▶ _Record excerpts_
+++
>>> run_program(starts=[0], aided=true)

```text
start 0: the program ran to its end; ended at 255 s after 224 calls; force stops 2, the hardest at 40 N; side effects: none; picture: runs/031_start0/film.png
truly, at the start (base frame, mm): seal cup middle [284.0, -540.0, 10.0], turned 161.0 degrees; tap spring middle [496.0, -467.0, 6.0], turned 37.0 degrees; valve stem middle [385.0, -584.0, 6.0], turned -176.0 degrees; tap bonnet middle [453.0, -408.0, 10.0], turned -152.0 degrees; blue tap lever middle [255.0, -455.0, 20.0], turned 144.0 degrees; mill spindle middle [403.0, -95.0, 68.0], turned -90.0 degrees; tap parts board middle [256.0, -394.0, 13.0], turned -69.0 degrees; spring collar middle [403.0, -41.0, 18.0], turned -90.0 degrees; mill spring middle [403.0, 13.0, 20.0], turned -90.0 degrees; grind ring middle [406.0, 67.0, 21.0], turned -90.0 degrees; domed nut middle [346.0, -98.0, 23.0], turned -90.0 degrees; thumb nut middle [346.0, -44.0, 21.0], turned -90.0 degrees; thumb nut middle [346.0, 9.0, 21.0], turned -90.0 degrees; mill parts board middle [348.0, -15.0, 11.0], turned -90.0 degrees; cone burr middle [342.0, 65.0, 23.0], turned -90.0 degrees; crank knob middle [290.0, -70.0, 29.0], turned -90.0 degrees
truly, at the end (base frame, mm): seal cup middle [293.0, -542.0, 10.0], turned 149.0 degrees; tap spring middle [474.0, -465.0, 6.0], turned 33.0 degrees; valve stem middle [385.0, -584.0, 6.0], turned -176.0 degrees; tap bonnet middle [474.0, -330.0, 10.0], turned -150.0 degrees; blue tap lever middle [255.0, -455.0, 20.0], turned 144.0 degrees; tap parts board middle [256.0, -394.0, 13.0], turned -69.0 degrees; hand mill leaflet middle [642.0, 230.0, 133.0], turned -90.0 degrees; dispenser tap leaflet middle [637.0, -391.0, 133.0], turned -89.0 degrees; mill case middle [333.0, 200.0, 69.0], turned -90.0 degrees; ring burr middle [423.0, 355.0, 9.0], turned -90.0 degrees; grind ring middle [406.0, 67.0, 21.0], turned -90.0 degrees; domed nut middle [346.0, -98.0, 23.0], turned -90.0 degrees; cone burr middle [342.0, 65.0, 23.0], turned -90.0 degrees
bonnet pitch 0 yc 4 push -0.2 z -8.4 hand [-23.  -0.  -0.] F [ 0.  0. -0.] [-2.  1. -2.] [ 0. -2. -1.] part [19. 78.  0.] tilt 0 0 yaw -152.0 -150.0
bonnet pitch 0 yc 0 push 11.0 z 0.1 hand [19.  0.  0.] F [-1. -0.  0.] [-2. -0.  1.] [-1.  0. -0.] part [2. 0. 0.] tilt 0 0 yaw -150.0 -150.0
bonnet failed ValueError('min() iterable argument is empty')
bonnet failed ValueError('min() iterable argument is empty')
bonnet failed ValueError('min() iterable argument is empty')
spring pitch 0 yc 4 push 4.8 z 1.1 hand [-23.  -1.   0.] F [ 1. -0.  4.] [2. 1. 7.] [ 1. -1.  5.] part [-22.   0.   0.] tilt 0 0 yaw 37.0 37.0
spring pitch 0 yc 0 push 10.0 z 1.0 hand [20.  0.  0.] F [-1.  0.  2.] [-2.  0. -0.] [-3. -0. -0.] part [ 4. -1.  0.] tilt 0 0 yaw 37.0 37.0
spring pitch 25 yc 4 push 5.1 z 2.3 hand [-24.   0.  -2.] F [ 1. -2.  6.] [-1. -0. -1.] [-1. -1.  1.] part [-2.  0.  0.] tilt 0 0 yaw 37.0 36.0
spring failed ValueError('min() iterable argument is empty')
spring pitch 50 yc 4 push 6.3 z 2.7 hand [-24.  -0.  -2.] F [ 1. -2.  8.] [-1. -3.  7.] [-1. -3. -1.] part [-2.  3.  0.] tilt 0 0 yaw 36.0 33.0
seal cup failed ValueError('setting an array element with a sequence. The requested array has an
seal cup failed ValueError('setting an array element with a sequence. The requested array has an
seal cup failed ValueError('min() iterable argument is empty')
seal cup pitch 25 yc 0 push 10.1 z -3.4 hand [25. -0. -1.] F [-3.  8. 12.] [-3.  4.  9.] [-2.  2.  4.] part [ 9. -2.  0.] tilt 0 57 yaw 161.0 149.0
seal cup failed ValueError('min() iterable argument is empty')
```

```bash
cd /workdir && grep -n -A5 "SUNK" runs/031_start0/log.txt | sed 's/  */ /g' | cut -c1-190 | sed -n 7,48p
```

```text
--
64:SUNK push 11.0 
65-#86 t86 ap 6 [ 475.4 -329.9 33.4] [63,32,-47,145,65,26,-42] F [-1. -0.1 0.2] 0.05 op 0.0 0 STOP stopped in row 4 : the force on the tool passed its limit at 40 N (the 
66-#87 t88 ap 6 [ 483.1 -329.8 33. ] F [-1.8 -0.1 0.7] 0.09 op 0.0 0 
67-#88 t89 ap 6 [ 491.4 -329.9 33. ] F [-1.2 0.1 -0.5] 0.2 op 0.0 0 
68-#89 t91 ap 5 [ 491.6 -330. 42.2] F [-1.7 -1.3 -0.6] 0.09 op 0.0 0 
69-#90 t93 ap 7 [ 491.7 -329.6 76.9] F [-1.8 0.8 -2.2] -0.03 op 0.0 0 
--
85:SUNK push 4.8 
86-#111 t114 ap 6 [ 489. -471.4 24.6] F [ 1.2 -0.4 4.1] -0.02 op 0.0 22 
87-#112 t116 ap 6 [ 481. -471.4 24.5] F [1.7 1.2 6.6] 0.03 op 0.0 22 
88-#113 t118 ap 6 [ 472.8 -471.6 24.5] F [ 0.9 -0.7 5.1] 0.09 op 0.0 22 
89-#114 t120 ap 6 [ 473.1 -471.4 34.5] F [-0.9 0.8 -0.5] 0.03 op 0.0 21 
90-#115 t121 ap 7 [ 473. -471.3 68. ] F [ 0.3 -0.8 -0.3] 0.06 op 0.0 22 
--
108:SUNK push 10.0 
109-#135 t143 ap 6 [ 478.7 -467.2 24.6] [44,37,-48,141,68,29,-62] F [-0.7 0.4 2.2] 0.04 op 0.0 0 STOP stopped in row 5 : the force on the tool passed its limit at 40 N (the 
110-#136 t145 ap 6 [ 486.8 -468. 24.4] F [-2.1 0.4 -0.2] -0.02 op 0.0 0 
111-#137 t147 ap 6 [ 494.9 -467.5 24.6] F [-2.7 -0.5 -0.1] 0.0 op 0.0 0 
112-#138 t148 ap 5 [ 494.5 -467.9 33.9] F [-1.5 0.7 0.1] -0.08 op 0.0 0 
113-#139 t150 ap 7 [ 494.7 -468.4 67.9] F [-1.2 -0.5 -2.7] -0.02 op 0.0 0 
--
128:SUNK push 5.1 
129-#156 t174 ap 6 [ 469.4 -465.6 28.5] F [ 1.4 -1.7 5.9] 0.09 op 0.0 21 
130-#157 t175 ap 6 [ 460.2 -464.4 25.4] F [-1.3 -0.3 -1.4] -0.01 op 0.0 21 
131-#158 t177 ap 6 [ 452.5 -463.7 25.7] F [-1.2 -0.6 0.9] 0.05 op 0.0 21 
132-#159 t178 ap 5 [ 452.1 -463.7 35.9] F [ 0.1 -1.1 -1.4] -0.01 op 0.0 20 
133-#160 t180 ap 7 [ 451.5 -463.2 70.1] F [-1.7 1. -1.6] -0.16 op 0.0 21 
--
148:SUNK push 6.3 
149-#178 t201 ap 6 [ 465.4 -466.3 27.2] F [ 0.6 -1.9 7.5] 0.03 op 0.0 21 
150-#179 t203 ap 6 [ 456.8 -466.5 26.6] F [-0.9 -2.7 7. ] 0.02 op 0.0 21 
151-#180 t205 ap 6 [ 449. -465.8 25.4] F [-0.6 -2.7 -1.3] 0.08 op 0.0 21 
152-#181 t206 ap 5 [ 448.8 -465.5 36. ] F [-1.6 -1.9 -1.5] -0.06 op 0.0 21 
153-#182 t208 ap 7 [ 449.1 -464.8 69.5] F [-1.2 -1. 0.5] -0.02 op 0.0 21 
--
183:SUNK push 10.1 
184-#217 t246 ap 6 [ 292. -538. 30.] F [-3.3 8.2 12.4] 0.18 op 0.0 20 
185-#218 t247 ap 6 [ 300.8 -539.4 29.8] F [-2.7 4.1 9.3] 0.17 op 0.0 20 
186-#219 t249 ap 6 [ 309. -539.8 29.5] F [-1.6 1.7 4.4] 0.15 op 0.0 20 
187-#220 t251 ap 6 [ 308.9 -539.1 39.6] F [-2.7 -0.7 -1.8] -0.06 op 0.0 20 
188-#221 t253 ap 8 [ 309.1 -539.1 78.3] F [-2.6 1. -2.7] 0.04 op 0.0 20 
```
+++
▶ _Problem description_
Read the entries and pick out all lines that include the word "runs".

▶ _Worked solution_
start 0: the program ran to its end; ended at 255 s after 224 calls; force stops 2, the hardest at 40 N; side effects: none; picture: runs/031_start0/film.png
cd /workdir && grep -n -A5 "SUNK" runs/031_start0/log.txt | sed 's/  */ /g' | cut -c1-190 | sed -n 7,48p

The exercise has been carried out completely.